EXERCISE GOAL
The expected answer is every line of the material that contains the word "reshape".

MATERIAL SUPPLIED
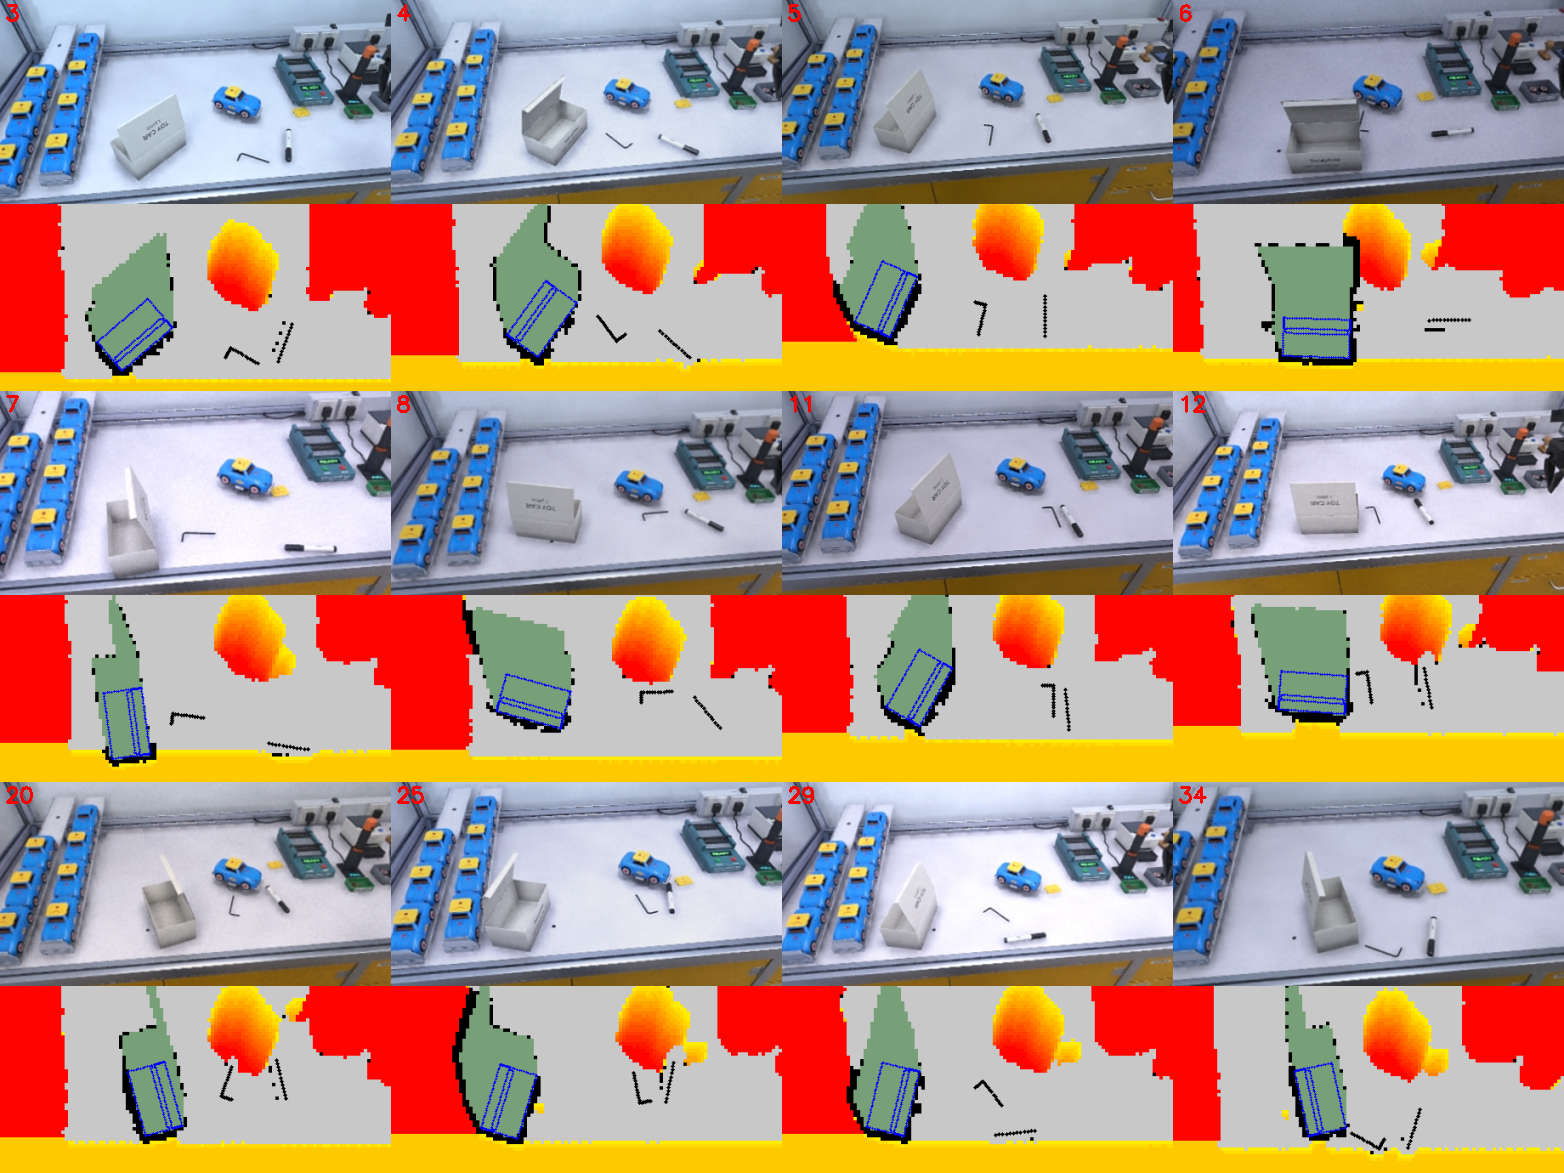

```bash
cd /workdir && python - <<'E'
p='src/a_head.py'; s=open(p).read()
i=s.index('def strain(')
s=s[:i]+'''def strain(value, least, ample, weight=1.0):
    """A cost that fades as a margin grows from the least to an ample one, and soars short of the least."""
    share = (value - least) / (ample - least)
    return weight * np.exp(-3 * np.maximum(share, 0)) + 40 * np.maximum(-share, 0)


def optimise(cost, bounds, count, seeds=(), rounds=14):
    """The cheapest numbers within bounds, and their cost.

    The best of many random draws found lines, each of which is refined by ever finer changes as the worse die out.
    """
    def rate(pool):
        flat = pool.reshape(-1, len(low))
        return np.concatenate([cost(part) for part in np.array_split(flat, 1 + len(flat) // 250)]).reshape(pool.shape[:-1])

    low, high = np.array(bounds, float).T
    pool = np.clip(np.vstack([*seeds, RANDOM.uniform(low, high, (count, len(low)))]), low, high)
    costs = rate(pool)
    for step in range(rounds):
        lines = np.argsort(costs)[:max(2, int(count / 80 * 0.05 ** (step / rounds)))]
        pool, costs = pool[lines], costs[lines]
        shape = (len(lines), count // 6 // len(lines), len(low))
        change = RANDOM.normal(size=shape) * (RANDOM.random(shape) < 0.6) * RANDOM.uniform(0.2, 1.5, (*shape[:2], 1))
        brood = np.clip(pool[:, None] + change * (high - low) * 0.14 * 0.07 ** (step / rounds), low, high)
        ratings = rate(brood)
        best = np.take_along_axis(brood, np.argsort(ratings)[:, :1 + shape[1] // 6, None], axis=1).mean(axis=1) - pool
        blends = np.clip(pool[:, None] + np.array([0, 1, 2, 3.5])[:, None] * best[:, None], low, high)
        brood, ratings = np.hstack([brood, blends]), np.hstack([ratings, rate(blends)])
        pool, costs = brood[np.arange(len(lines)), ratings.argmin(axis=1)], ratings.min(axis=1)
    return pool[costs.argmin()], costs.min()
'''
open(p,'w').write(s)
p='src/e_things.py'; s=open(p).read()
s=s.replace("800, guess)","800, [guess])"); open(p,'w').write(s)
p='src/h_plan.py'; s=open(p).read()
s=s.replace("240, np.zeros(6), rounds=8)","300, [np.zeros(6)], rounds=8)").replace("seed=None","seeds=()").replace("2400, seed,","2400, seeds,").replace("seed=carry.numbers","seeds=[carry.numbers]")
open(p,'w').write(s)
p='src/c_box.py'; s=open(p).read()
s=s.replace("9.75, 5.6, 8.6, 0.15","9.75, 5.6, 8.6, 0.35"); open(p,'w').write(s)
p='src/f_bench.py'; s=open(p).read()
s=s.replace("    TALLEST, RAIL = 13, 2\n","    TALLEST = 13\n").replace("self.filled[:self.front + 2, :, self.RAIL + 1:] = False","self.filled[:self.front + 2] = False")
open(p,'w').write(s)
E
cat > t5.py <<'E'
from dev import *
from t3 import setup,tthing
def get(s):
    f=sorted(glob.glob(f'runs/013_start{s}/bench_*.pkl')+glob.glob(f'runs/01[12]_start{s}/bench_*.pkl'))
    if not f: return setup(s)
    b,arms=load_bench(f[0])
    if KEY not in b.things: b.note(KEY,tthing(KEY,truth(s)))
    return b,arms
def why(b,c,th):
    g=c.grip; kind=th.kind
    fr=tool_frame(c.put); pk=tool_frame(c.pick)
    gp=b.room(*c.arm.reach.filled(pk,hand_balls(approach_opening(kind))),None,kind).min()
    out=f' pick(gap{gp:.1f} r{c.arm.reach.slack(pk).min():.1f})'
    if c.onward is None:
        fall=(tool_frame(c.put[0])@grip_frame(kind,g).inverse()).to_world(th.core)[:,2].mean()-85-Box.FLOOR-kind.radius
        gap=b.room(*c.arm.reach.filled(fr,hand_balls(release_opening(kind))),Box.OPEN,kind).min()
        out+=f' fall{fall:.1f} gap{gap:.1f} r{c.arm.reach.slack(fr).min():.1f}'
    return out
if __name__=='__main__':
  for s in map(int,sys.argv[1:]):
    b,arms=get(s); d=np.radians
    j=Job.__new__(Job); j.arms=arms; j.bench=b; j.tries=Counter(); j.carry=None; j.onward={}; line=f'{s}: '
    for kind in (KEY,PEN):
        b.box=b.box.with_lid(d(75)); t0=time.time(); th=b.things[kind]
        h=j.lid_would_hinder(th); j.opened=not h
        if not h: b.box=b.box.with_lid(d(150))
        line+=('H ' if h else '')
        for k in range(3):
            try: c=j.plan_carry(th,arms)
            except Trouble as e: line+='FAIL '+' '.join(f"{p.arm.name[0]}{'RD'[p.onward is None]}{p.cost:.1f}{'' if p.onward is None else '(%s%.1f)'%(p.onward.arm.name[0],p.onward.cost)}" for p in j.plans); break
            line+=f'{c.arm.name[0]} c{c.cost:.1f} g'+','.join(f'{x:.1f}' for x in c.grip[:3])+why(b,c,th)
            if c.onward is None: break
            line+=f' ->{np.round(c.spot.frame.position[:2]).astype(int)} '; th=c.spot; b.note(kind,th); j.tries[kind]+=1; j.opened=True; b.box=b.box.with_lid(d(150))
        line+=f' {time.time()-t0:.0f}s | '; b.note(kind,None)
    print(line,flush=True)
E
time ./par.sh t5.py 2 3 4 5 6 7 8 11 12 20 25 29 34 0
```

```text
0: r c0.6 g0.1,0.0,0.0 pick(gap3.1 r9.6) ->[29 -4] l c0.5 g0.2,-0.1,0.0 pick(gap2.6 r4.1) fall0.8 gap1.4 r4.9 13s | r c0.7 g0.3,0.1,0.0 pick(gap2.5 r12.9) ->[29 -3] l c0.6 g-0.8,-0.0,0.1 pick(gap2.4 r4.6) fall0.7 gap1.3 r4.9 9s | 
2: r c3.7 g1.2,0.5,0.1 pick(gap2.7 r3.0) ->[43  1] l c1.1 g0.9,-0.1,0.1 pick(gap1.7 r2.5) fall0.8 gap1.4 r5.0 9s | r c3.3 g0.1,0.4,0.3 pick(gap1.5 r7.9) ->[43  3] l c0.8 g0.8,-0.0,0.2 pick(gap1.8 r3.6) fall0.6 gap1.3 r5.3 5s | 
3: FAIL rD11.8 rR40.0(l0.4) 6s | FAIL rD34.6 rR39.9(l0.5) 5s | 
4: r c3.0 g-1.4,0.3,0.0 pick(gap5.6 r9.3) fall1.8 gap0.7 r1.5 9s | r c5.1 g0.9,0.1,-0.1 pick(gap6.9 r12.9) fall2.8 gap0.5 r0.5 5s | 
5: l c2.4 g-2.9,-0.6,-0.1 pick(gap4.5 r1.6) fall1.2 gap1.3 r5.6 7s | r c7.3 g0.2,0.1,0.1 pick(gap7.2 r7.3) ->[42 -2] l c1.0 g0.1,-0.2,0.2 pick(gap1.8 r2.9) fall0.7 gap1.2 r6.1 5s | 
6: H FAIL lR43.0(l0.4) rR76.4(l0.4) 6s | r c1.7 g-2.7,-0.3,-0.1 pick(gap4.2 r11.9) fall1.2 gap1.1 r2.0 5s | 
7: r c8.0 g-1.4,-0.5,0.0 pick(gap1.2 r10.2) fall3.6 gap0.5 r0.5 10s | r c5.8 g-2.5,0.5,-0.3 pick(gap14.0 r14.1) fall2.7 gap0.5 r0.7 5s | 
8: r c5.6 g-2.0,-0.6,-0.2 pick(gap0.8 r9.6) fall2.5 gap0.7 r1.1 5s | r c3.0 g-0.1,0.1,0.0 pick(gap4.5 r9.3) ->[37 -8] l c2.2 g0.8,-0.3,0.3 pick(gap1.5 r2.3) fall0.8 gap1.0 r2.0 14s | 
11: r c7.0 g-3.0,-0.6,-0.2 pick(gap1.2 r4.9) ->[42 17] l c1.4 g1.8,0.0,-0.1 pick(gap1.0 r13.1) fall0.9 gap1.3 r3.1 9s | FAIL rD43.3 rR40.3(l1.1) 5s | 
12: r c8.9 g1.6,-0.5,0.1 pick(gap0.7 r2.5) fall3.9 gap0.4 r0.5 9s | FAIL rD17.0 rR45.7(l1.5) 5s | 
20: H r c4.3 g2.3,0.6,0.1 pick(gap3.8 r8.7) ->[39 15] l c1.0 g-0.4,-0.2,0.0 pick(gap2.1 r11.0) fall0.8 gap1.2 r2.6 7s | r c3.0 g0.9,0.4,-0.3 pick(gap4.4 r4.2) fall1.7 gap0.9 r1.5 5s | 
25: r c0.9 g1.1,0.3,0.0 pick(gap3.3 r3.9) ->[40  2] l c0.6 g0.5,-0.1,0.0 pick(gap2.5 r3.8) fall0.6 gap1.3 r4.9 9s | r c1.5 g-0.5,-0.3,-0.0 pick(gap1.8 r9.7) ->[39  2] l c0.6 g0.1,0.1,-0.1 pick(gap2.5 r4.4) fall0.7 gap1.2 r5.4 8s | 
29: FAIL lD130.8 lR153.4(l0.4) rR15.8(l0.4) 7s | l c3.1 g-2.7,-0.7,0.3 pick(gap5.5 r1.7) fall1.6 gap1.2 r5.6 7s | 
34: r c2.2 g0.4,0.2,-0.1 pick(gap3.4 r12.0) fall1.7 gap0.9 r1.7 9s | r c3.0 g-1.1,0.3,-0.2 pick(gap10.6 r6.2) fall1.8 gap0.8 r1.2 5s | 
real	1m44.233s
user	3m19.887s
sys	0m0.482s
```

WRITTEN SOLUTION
        flat = pool.reshape(-1, len(low))
        return np.concatenate([cost(part) for part in np.array_split(flat, 1 + len(flat) // 250)]).reshape(pool.shape[:-1])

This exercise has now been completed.